Rolling Leibniz into Descartes

Leibniz postulates that God can be conceived as proof that God exists. In other words, it is not a question whether God exists: that he can be conceived of means he exists.

Let’s say God is pure love. What pure love ellicits in you is God. It is ellicited, therefore it exists, there for God exists.

This splits people into two: those who believe in substance, and magic, and those who believe in existence only. When it is said that God is pure love, it is not a reference to a substance, but to what is ellicited in you by pure love. When you think about pure love, that is what God is. There is no need to search, nothing is hidden, that very thing is what it is. If a person says that God is pure love, and you say God doesn’t exist, what you are arguing against is the ellicitation of anything in you by pure love. Even if it ellicits doubt or thoughts that there is no pure love, pure love has been ellicited in those thoughts, therefore God has been ellicited in those thoughts. And anything exists, as Descartes said, because thoughts exist, so thoughts exist.

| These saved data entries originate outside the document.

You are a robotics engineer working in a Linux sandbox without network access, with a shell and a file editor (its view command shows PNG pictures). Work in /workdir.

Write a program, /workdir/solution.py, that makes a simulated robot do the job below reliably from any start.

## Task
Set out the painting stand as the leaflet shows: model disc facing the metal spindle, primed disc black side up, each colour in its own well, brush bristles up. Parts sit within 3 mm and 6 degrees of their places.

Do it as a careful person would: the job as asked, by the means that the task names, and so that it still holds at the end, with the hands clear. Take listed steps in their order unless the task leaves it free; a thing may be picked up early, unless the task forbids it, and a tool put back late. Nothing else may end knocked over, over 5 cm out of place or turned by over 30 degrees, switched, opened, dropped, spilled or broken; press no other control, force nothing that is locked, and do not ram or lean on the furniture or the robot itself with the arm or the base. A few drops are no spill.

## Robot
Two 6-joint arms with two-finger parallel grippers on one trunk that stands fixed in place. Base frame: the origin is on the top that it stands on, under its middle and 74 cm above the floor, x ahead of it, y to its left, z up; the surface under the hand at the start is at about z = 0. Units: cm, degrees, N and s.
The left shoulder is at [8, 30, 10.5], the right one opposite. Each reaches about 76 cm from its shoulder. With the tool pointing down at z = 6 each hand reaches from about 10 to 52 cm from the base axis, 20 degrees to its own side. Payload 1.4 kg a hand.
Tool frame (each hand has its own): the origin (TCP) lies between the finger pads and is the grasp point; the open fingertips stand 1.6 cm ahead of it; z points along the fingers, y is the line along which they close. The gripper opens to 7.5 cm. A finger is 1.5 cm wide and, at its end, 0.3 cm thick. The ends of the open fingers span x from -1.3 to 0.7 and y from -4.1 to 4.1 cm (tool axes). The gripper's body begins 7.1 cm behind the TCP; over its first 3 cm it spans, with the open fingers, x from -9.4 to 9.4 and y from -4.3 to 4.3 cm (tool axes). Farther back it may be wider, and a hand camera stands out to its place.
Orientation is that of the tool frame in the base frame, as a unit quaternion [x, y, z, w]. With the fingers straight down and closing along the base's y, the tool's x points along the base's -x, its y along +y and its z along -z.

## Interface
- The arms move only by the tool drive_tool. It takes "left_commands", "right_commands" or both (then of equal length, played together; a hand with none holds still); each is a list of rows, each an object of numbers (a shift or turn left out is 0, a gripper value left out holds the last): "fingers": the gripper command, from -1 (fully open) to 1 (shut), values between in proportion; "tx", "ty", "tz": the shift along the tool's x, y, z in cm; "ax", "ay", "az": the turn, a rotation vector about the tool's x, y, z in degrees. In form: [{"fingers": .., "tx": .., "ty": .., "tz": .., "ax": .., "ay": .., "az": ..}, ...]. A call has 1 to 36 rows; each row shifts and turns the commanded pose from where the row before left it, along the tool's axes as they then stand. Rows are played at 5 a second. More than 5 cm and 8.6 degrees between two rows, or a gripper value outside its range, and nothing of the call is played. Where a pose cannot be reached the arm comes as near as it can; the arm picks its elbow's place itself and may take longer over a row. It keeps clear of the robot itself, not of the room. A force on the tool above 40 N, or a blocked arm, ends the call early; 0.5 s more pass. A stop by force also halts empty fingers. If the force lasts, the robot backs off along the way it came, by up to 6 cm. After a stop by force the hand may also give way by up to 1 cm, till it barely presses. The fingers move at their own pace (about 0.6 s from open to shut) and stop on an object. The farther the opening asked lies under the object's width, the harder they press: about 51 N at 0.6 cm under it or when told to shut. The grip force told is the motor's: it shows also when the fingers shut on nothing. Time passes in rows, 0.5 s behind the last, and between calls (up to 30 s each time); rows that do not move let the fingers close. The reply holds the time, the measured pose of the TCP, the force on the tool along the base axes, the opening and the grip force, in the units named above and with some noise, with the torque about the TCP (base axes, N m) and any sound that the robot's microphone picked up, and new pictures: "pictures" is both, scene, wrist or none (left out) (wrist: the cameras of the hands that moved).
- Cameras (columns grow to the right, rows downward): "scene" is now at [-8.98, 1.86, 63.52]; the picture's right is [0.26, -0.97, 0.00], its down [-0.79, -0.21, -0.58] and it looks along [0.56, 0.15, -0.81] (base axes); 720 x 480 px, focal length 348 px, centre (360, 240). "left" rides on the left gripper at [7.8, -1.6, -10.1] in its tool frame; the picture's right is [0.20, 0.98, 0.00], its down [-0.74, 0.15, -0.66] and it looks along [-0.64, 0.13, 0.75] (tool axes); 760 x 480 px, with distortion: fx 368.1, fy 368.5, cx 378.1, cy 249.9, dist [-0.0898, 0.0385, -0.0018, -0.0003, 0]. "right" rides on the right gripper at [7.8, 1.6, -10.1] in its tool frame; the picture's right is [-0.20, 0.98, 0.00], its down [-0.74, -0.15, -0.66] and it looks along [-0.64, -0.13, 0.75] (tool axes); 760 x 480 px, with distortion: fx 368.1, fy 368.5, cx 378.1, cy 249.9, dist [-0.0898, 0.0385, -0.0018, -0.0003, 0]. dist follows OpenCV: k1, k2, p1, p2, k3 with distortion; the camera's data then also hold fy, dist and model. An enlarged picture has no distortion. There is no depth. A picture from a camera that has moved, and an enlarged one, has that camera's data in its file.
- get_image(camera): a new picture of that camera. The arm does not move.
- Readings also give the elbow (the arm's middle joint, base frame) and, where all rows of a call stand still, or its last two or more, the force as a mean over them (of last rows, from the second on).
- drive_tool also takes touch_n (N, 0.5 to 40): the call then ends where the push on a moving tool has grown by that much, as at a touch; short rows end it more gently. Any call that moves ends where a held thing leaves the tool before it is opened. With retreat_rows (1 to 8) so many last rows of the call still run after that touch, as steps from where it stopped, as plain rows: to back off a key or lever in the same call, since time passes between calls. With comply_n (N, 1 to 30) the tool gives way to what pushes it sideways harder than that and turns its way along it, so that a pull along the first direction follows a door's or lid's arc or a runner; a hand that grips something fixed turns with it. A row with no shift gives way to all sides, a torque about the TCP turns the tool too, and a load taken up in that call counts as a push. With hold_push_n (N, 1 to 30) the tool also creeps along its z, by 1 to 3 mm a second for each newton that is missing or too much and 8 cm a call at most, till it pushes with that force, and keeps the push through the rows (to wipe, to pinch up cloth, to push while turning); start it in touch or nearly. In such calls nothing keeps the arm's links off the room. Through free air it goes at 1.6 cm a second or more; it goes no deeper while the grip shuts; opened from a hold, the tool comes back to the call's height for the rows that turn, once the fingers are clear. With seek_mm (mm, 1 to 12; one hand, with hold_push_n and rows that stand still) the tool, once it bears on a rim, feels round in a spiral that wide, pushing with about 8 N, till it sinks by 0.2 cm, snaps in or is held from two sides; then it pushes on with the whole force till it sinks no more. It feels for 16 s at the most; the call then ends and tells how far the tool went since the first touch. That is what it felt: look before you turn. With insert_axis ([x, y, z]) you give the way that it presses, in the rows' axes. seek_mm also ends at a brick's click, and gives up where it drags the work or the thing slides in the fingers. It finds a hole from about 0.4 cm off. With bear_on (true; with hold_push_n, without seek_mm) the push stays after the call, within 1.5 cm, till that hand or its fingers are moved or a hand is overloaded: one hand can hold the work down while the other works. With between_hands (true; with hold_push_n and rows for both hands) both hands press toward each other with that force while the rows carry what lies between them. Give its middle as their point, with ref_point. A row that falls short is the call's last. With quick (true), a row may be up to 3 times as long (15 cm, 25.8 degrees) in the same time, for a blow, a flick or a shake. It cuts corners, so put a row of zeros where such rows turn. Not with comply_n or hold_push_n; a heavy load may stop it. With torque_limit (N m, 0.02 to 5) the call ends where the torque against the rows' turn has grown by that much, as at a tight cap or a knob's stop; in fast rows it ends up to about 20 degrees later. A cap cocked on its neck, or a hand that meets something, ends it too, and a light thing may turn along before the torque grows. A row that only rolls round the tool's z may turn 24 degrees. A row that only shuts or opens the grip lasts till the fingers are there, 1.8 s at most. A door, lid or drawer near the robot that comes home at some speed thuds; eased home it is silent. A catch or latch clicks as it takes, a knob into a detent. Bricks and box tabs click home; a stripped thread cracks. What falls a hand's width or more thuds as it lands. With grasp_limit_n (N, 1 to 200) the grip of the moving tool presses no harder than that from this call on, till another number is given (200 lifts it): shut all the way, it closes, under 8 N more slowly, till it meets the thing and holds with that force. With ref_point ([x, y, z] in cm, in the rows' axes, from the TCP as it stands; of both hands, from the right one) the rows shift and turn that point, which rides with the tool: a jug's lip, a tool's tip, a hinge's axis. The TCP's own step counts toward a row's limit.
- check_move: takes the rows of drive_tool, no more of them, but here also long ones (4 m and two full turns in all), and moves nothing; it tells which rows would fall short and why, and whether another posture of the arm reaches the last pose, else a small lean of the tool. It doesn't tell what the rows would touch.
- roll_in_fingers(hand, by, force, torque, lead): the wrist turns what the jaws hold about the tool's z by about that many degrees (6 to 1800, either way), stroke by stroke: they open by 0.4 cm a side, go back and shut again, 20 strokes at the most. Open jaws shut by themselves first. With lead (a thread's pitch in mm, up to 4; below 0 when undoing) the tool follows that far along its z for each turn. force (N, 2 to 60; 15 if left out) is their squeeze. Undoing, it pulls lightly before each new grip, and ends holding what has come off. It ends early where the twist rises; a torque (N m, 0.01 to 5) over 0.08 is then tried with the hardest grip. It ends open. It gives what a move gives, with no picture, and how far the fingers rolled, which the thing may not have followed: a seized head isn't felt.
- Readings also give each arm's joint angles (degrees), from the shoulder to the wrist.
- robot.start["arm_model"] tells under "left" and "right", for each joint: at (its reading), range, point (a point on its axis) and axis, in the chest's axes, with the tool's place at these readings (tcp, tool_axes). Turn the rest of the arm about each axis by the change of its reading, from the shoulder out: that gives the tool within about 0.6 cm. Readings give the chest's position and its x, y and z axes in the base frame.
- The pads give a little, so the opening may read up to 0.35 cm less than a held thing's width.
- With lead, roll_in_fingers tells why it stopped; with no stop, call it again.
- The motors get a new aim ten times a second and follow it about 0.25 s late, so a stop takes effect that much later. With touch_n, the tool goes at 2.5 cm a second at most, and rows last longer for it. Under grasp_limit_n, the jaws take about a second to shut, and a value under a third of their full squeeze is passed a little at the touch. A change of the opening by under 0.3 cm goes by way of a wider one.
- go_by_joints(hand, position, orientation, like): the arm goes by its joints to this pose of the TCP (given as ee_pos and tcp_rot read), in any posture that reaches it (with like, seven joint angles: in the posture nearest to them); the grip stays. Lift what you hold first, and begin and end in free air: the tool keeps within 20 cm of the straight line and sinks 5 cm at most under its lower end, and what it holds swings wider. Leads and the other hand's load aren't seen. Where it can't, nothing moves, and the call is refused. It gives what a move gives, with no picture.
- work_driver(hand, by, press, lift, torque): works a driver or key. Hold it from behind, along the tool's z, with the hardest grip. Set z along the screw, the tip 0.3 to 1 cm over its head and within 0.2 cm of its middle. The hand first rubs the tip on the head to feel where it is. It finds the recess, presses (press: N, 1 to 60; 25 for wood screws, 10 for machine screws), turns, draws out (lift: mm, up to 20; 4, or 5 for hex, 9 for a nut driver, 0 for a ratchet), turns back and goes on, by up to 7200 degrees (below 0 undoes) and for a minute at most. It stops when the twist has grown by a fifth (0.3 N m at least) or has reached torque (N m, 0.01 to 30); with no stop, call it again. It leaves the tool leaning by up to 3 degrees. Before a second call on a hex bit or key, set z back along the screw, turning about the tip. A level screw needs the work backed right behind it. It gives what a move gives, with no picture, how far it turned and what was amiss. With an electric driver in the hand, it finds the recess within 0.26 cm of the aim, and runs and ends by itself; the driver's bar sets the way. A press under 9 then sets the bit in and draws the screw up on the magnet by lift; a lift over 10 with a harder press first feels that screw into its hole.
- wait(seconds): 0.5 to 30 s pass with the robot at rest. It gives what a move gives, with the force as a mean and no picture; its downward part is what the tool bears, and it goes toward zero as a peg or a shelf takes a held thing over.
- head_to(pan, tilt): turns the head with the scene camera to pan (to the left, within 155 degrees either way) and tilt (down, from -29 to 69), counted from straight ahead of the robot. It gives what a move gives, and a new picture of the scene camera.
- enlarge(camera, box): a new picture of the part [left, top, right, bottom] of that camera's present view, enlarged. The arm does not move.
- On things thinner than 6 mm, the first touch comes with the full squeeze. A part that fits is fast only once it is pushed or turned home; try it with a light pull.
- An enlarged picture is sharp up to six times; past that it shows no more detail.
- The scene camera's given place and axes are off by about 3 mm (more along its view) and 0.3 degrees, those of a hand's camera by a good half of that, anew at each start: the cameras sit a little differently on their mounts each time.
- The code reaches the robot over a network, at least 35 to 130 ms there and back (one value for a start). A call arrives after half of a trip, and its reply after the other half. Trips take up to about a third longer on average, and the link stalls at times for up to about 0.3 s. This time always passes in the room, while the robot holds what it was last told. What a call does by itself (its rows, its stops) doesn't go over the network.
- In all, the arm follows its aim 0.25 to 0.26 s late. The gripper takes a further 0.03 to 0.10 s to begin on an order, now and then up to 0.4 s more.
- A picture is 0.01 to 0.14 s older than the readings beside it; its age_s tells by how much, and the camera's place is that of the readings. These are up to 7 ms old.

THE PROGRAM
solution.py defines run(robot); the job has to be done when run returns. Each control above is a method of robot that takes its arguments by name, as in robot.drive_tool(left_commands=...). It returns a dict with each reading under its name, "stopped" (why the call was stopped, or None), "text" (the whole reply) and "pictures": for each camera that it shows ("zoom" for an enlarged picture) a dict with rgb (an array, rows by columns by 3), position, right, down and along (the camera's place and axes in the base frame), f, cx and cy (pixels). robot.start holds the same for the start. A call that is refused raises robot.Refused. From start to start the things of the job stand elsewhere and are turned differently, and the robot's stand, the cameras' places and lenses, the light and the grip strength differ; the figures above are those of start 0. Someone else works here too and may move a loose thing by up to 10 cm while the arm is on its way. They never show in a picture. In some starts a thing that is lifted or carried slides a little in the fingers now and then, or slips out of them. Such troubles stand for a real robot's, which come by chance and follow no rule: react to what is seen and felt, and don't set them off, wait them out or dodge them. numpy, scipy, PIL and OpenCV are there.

Theology then becomes a very different game. When Leibniz talks about the Grace of God, he is not asking you to argue for or against the existence of a substance God, but for or against whatever the Grace he is describing ellicits. What it ellicits is what Leibniz claims is God. When he describes the way in which everything operates both in an evolutionary stream and with an internal coherence, which he calls God’s design, that because God is perfect the evolutionary stream and his design are perfectly concurrent, there is no burden of proof, but only a thought presented to ponder or not. God is nothing else or other or outside of what is being discussed. That is what God is. And therefore, rather redundantly, God is.

As a separate note, substance exists by the same token and to the same extent. Regardless of your thoughts on substance, it is ellicited, and what is ellicited exists.

I could also have written the title as Rolling Leibniz into Descartes into Parmenides, but thought that might have been rather ambissious to verge with hubris.

I just read your whole post then approved it.

I have never read anything from Leibniz.

I think first hand miracles are the biggest proof of God for me.

But those things are kinda rare so it doesn’t work that way for many.

Decent arguments…

But Authoritarians require Objective interpretations of God. It’s “not a matter of debate” to the Religious. Therefore, God cannot be defined as simply as “pure love”.

Nice try though.

The argument isn’t intended to be that God is pure love. In fact, I am not certain Leibniz ever put forward that definition. The argument is intended to define Leibniz’s proof of god. The proof of God is that God is thinkable. Whether god is thought in terms of pure love or any other terms is less important than that he can be thought. This lays the groundwork for Leibniz’s descriptions of what God then is. The differences of opinion wouldn’t be regarding whether or not God exists, but whether or not the descriptions are apropriate.

Is everything that is Thought, also Existent?

That’s the point-of-contention.

If something is thought, even once, then it must Exist forever?

Yes, that is the contention. Whether it exists as substance probably jumps over the question of substance itself, but in any case, it patently exists.

Leibniz was unconcerned with the quesiton of substance, because everything that God is is already contained in the thought, and he needed nothing more to exist in order to put forward his postulations.

What people think, changes Reality.

Or does Reality change what people think?

Which takes primacy, Thought, or Reality?

Reality itself is a thought, and exists only insofar as it is a thought.

The reverse is also true. This is why I brought Descartes into the argument. A thought itself, by virtue of existing, is already reality.

If we get rid of the “itslef” altogether, for reasons of being a redundancy, we get that a thought, by virtue of existing, is already reality.

Other people’s thoughts are “your” Reality?

Other people’s thoughts are, in any case, reality.

People barely realize or understand what they-themselves think, let alone what other’s think.

That doesn’t say much convincingly about Reality.

And then there’s the schizophrenics. Is a delusion also reality? Are phantasms real? Any supernatural phenomenon?

Regardless of what they understand about it, they think it. Unless your conention is that they don’t.

In the case of a schitzophrenic, you would have to argue that they did not, in fact, have a delusion, before you can argue that the delusion was not reality. Phantasm is kind of a vague word, which in any event exists, but I suspect you mean something more specific that can be more interesting. A supernatural phenomenon is real, by virtue of you saying “supernatural phenomenon,” and me understanding what you mean.

Reality is a scale; somethings are more or less Real than others.

A deluded person knows less of Reality than a clear and rational thinker.

Nature is closer to Reality than the supernatural. This is why God can be easily rejected as Not real, or simply, fakery/lie/deception.

God can be rejected, but the existence of God cannot. In naming God, he already exists.

Naming a thing, doesn’t mean it exists.

First you need to sufficiently describe and explain it.

If you can’t, then people will reject what you claim exists.

If it doesn’t exist, then how did you name it?

Then, I agree, it becomes a matter of description and weighing the appropriateness of any given description.

Names can refer to nothing when they’re meaningless.

Names can be used to deceive. A random string of letters, “bueifwboa” doesn’t necessarily refer to anything real or existent.

So Existence implies some small degree of Meaning.